‘I think one marked point, physical and mental, in her, was her tireless energy. Her very walk was indicative of this; the elastic springiness of every step. Also of another point in her character, stern determination,—the resolute folding in of her arms and hands, as she paced along a road or up and down a garden,—drawing herself up to her full height the while, with sparkling eye and compressed lips. She was teeming with life and energy;—whether it were over her favourite chess, when she would wait patiently but eagerly, thinking out each move; or enjoying the small-talk of society, watching faces and reading characters, to treasure them up for painting in one of her forthcoming volumes; or teaching a niece the beauties of sound and thought in the Italian of Dante; or playing at some game of thought with young people; or reading aloud one of her two favourite dearly-loved and untiringly-studied authors, Shakespeare and Boswell’s Life of Johnson. She was very sociable, lively, and threw her whole heart into the kindly entertaining of guests of all ages. Her eldest brother used to be very much struck with the unselfish way in which she bore any interruptions and calls upon her time. Even in the midst of her literary work, she would at once rise, leave it, and give her whole attention to any subject an incomer might wish to speak to her about.
‘Clever and stern, she was not one to be trifled with. Purpose seemed woven into all her liveliness; and she tried to keep others up to her level.’
Another writes, in reference to the time when A. L. O. E. was living at Birch Hall, Windlesham, with her brother and his family, in 1870:—
‘I had just arrived on a visit, and she came into the drawing-room, kissed me, and said, “I am Aunt Charlotte.” She was not good-looking, but was always full of life. Her ready wit and charming conversational powers made her a welcome guest everywhere, and made many a dinner-party at her brother’s house go off well.... She was always thinking of others, and seemed to count time spent on herself wasted.
‘I well remember a time when I longed to see Windsor and the Queen; and Aunt Charlotte immediately said she was longing for the same thing, and gladly undertook to pioneer an expedition. I was far from strong, but could not wait for lunch in my anxiety to have a good place at the railway station, to see Her Majesty arrive. Having seen me and my young cousin safely placed, Aunt C. disappeared, and after a while made her way through the crowd, laden with cakes for us all, finally producing a glass of claret for me from under her cloak, which I was obliged to take then and there. Her enthusiastic loyalty made her enjoy the sight, no novel one to her, of our dear Queen, as much as any of us.
‘Our evenings owed much of their brightness to her presence. She could sing,—sometimes lively little songs, accompanying herself with the guitar. Her ear for music was so correct, that on one occasion she came downstairs from her room, to tell me I had played a wrong note in a chord of Beethoven, and the exact note I should have played.

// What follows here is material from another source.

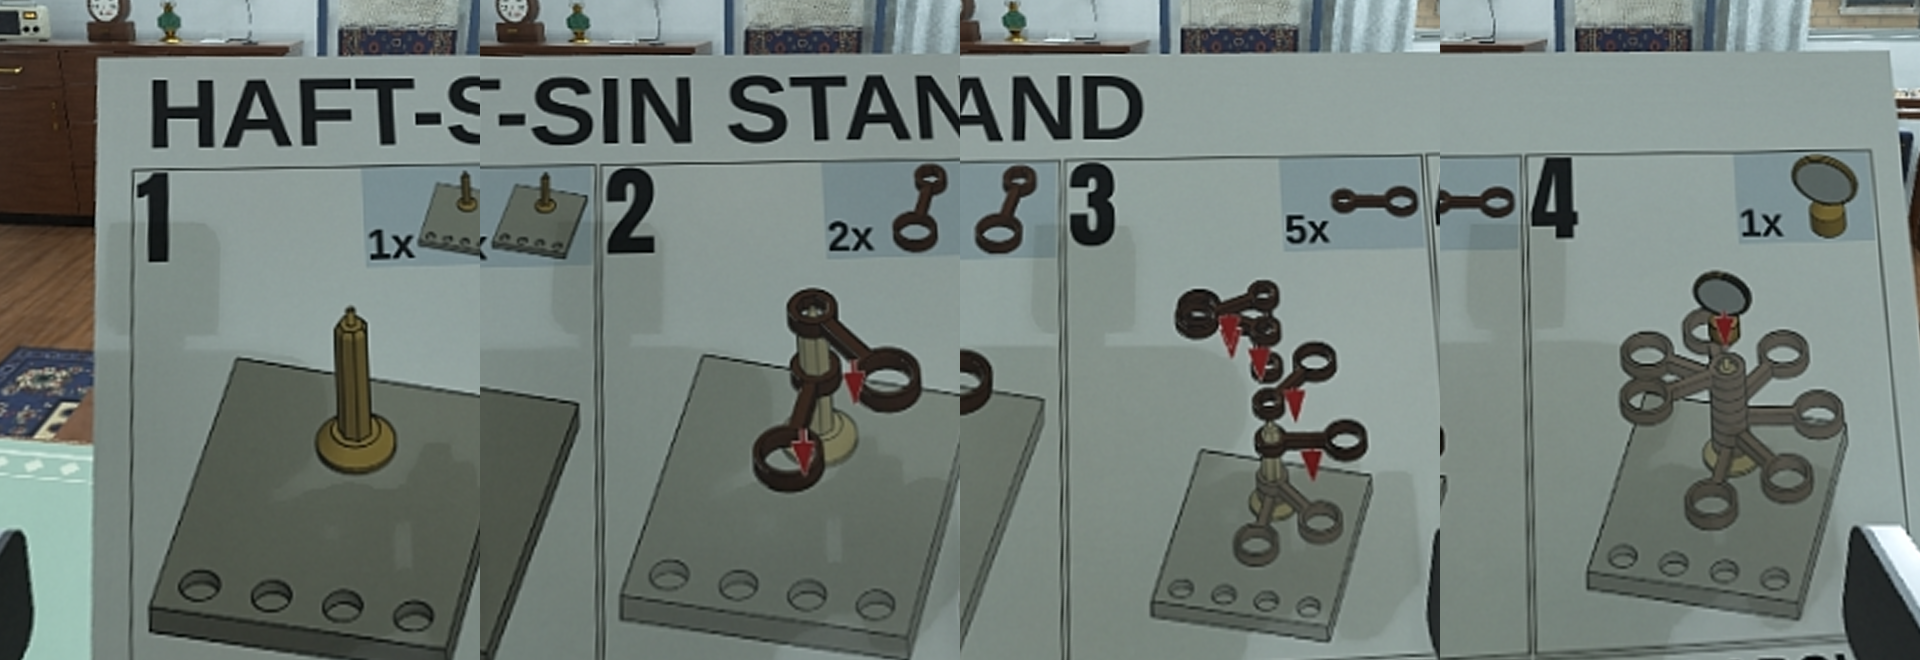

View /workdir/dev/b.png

‘Sometimes she thought of games for us. One was called “Statues.” We each had to pose as a statue, suggestive of some subject, such as Melancholy, Joy, Fear, etc. Whilst she, personating a visitor to the sculpture studio, would try to upset our gravity by her amusing remarks on the statues.... She also invented a geography game for us, providing us with skeleton maps, and small round counters, on which the names of towns were printed. As these were drawn and the name called out, we had to claim them and give them their places on the map. Whoever had a map filled in first was the winner.... Sometimes we read Shakespeare together, each of us taking a part....
‘I think things were only a trouble to her when she had to do them for herself. Nothing was a trouble if it helped another.... Work for the Master whom she loved was her animating motive.... She was, I think, the most unselfish character I ever knew. She lived for others; whether in the great work of her life, the use of her pen, the proceeds of which went to fill her charity purse, or in the simple act of leaving her quiet room, on a dull, rainy afternoon, to play a bright country dance or Scotch reel, and set the little ones dancing to vent their superfluous spirits.’
These slight recollections are from the pen of one among her numerous adopted nieces.